Trigonometric identities are essential tools in calculus for simplifying expressions and solving integrals. In this context, recognizing the identities for cosecant and cotangent is crucial.

• The identity for cosecant is: \( \csc \theta = \frac{1}{\sin \theta} \).
• Cotangent is expressed as: \( \cot \theta = \frac{\cos \theta}{\sin \theta} \).

We use these identities to simplify complex trigonometric expressions. For instance, in the expression \( \csc \theta + \cot \theta \), applying these identities allows us to combine and reduce the computation to a more manageable form: \( \frac{1 + \cos \theta}{\sin \theta} \). Understanding and applying trigonometric identities makes integrations and transformative algebra more intuitive and precise.
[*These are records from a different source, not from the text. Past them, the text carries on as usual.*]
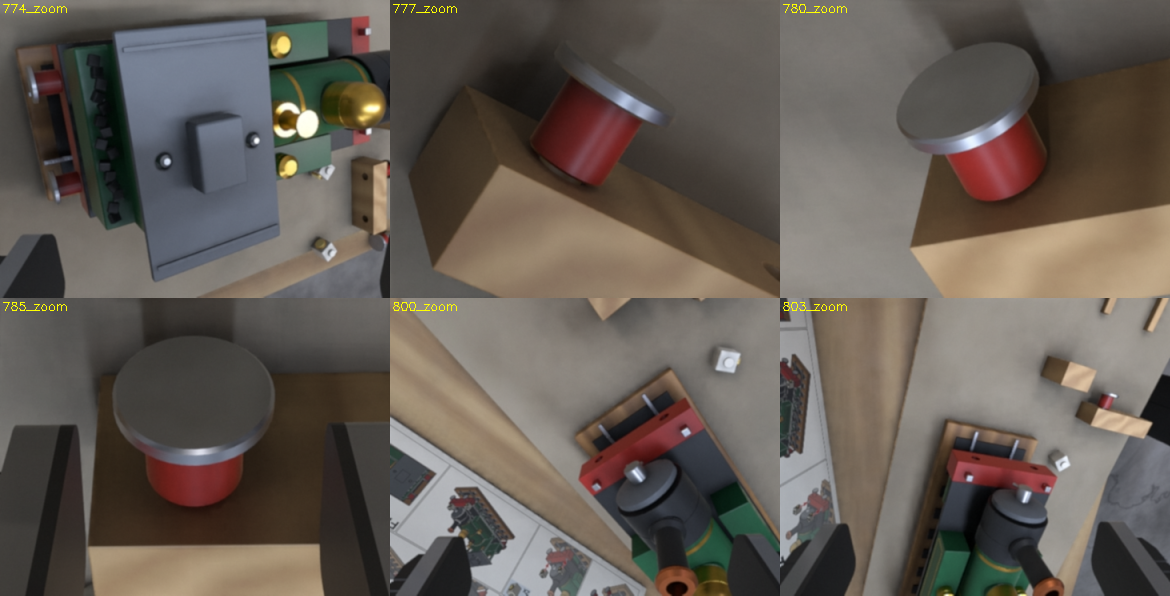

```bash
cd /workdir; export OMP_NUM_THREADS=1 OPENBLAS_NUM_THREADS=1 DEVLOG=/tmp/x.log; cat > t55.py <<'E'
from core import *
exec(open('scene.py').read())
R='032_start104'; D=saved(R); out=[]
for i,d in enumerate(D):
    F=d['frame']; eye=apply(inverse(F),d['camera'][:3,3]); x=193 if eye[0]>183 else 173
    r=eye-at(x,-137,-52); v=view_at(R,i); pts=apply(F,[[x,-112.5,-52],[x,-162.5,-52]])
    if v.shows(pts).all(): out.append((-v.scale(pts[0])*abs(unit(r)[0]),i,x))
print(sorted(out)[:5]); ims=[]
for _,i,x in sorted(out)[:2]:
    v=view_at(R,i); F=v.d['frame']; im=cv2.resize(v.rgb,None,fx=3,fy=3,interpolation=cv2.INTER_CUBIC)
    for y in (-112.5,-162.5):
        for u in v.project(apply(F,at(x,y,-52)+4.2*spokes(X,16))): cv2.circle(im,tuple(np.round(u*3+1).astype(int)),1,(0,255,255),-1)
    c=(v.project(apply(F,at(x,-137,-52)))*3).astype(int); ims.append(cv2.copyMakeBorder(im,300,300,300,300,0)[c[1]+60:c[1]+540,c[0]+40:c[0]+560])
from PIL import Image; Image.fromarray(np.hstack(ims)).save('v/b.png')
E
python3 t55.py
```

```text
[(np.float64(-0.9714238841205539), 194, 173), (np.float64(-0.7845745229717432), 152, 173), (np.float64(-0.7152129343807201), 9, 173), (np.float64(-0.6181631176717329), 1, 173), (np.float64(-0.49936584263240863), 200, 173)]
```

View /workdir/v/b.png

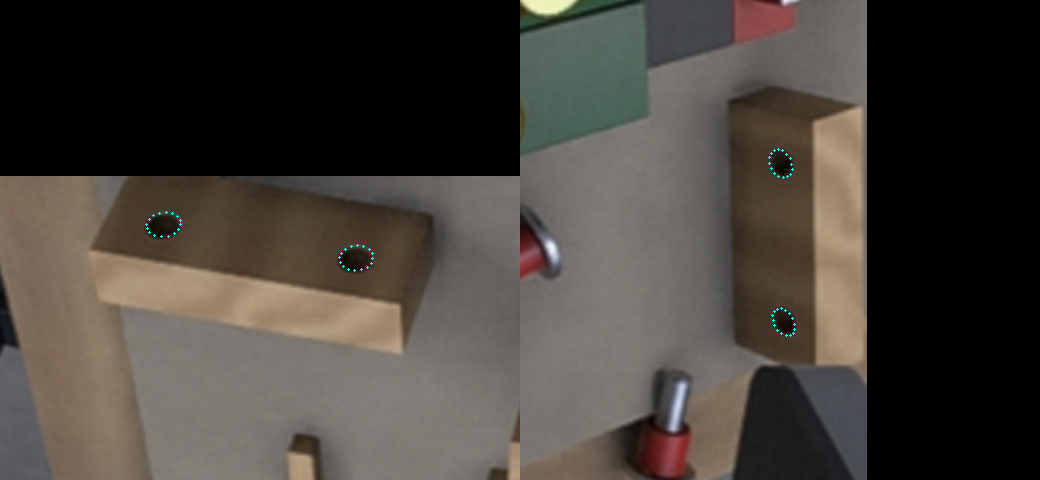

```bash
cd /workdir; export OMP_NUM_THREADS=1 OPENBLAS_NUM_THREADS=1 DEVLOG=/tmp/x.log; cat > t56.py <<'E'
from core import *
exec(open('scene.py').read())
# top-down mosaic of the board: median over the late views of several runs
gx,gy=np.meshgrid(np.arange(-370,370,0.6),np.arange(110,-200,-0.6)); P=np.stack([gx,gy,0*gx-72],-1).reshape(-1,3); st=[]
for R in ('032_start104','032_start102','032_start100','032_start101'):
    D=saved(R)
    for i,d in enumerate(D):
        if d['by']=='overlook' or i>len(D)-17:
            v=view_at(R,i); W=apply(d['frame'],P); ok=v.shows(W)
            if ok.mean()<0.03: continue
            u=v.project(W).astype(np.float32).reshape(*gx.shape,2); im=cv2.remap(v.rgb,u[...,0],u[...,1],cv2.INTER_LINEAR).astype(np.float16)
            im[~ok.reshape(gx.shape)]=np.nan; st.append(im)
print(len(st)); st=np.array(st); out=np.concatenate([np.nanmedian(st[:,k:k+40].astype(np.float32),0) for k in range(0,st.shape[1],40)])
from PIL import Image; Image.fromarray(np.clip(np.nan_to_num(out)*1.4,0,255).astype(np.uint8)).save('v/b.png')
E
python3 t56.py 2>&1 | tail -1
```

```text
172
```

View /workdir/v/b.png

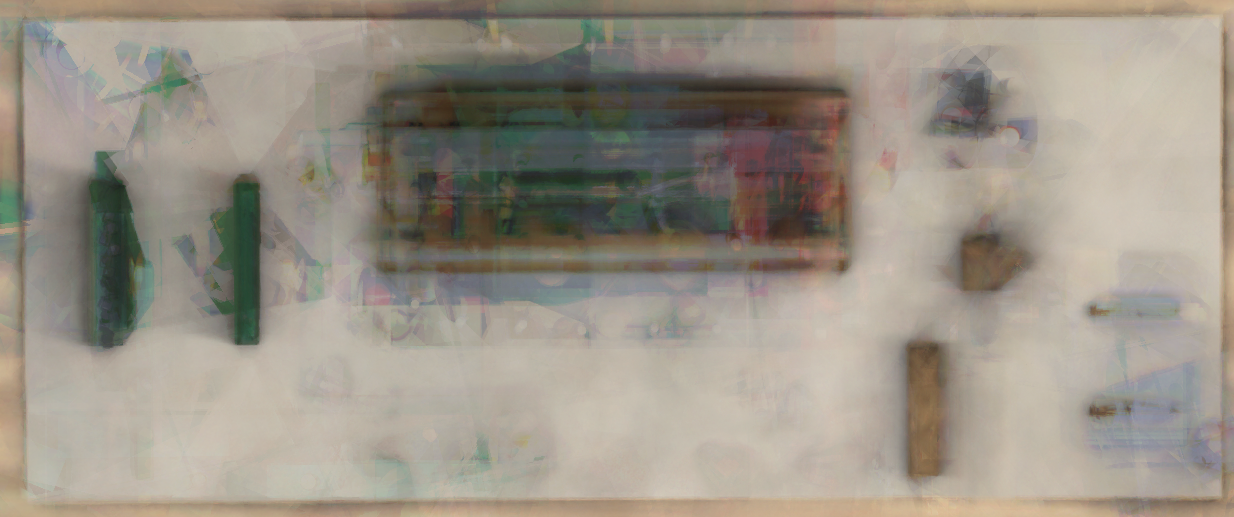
Substitution is a powerful technique in calculus that simplifies complex integrals. It's like a change of variables that transforms a difficult problem into one we can handle more easily. In our exercise, we utilize substitution to manage the integral of \( \frac{\sin \theta}{1 + \cos \theta} \).To use substitution, we set \( u = 1 + \cos \theta \). This step requires computing the differential \( du \), which helps in reshaping the integral's differentials:

• First, find the derivative of \( u \) with respect to \( \theta \): \( \frac{du}{d\theta} = -\sin \theta \).
• Thus, \( du = -\sin \theta \, d\theta \) or equivalently, \( -du = \sin \theta \, d\theta \).

By making this substitution, our integral simplifies to \( \int \frac{-du}{u} \). This process reduces a potentially convoluted integral into a simpler form, making it easier to integrate.

Logarithmic integration is a method used when integrating functions of the form \( \int \frac{1}{u} \, du \), which results in a natural logarithm. Applying this to our substituted integral, \( \int \frac{-du}{u} \), is straightforward.The integral of \( \frac{1}{u} \) is \( \ln |u| \), so when there's a negative sign, it becomes:

• \( -\int \frac{du}{u} = -\ln |u| + C \),

where \( C \) is the constant of integration. Finally, we revert to the original variable by substituting back \( u = 1 + \cos \theta \) into our expression, yielding the solution \( -\ln |1 + \cos \theta| + C \). This logarithmic result neatly solves our integral in terms of the initial trigonometric expression.